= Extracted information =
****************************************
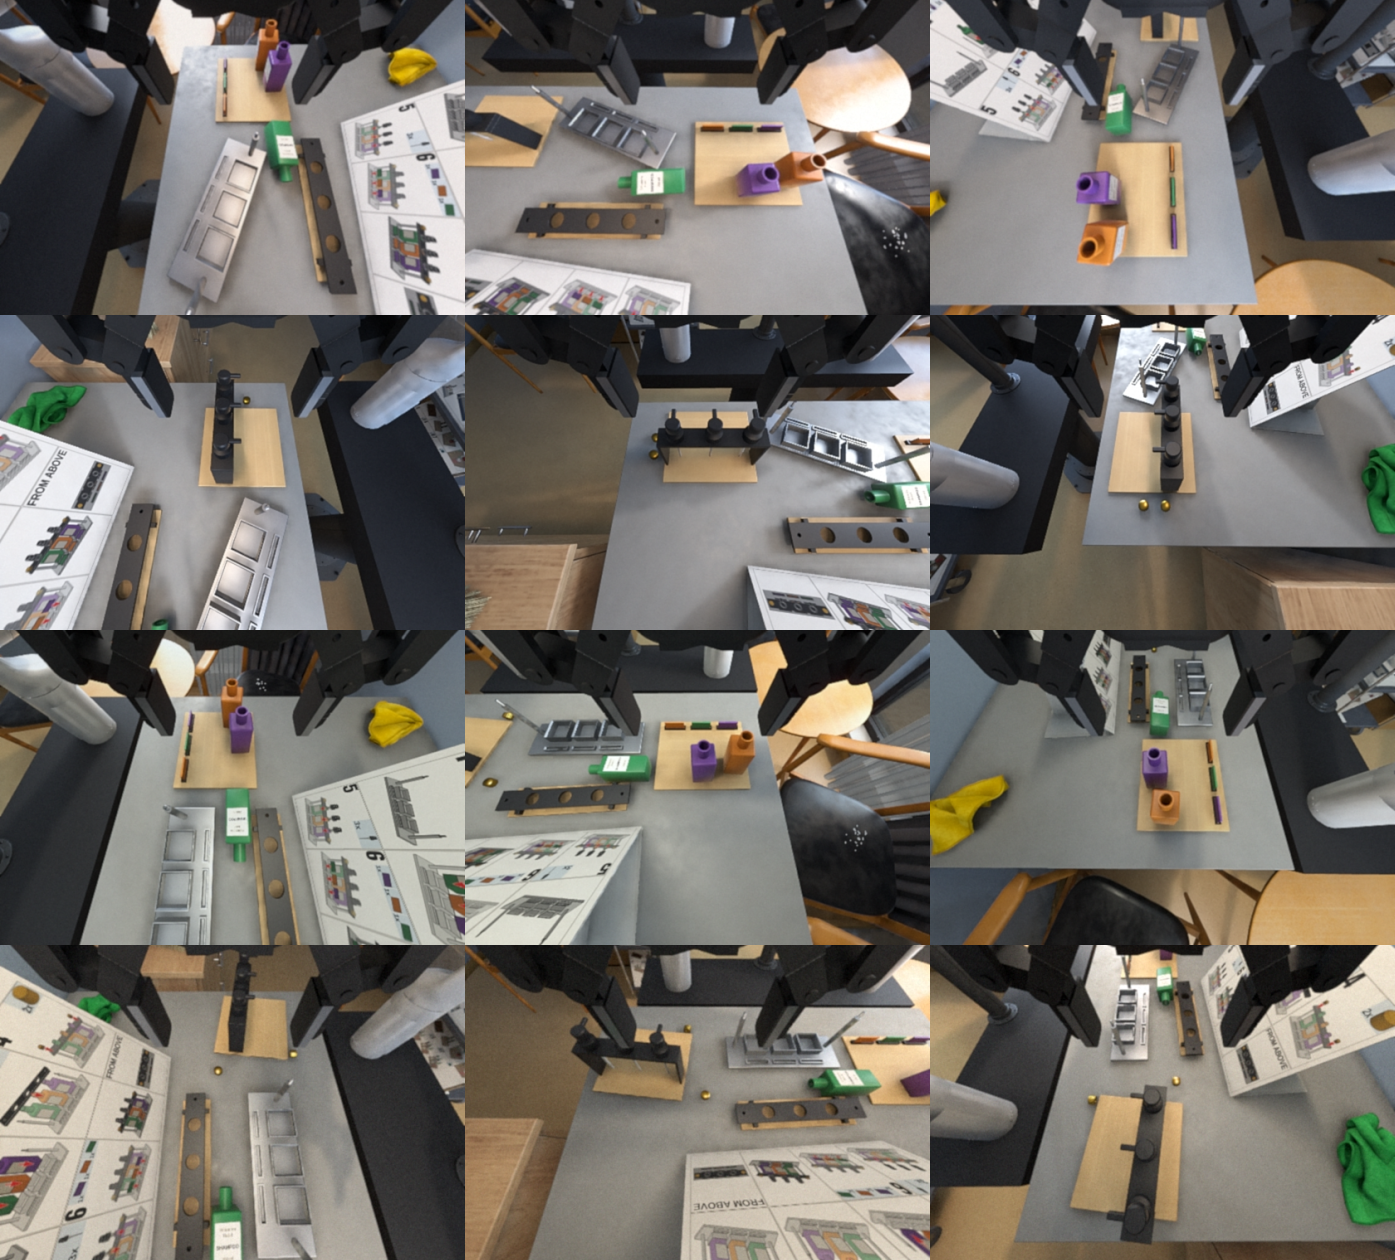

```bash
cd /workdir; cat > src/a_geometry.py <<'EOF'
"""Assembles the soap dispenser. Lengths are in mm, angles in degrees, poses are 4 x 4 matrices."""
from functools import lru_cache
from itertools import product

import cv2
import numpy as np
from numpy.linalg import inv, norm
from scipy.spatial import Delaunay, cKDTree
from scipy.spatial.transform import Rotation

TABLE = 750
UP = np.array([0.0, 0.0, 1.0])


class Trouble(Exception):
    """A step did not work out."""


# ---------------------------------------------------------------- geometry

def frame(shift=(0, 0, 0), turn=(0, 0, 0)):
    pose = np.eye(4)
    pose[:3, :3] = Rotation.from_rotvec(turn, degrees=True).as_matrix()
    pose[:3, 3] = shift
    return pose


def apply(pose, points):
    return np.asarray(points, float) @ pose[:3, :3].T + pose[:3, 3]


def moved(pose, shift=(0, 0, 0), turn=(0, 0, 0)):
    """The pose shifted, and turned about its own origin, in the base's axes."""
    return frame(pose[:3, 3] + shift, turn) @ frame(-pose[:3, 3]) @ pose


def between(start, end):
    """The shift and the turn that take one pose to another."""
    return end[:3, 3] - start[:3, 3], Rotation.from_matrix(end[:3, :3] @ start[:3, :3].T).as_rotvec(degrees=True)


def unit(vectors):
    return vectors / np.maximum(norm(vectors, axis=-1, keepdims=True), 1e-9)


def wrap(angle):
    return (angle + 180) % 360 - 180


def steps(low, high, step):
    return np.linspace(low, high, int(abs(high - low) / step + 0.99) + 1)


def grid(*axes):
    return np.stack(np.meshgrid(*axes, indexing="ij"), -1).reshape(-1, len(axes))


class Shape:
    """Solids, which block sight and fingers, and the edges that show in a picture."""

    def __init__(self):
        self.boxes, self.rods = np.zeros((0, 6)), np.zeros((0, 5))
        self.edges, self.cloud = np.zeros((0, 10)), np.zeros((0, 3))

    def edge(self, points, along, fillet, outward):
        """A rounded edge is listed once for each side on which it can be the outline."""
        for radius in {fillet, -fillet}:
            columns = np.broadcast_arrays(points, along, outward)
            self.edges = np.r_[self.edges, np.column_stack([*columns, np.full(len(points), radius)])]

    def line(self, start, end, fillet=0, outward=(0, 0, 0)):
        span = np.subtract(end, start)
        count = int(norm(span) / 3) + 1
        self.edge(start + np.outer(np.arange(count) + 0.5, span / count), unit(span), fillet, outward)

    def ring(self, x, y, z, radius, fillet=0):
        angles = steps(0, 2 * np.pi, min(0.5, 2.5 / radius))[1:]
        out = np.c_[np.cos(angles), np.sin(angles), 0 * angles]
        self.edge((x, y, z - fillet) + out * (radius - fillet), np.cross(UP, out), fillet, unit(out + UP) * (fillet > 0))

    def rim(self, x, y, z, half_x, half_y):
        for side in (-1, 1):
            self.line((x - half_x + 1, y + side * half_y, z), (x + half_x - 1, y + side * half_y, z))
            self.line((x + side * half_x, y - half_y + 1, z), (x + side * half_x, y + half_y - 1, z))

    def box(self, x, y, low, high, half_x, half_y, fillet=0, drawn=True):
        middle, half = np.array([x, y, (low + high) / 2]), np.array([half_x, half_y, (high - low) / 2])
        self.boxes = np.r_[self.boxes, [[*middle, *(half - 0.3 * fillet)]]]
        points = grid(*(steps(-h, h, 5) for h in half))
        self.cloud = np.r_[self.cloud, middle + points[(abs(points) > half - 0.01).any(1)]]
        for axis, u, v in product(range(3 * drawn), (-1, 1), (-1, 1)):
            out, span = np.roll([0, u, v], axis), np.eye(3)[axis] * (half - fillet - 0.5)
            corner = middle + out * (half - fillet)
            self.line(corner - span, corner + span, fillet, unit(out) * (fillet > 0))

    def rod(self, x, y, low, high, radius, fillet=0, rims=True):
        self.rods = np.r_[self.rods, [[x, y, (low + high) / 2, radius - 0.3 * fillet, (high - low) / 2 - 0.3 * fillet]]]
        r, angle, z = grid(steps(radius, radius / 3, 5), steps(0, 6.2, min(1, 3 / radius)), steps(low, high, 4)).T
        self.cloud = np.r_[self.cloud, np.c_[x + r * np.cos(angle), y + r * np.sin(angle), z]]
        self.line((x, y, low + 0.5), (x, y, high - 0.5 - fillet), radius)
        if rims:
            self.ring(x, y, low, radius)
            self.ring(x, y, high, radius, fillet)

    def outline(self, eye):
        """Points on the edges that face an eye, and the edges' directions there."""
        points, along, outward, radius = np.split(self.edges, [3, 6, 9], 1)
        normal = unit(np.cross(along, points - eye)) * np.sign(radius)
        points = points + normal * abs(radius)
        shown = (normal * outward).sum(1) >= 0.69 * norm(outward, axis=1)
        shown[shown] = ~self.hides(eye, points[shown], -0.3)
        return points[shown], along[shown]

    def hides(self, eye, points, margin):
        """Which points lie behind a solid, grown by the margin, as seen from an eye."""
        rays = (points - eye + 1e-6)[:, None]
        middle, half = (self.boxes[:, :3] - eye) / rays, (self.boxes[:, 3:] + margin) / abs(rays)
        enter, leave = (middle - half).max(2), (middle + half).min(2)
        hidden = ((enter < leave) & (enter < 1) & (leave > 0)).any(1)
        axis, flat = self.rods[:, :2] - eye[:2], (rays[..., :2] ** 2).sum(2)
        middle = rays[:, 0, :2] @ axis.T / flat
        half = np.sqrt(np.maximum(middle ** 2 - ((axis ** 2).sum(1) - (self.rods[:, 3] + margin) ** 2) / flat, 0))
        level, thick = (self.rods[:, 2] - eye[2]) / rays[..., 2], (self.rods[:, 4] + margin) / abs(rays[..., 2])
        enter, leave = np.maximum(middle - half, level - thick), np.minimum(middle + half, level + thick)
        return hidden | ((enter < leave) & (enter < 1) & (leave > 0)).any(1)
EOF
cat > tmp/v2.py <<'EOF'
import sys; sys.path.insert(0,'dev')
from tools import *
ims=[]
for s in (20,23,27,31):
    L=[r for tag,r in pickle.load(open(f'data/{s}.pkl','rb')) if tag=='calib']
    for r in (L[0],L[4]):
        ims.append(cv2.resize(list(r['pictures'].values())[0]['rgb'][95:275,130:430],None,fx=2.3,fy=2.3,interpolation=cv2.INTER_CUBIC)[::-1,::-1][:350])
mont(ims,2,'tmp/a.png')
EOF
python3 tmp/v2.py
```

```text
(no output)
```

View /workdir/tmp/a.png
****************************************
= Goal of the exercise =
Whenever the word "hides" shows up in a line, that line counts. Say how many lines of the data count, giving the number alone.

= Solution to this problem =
2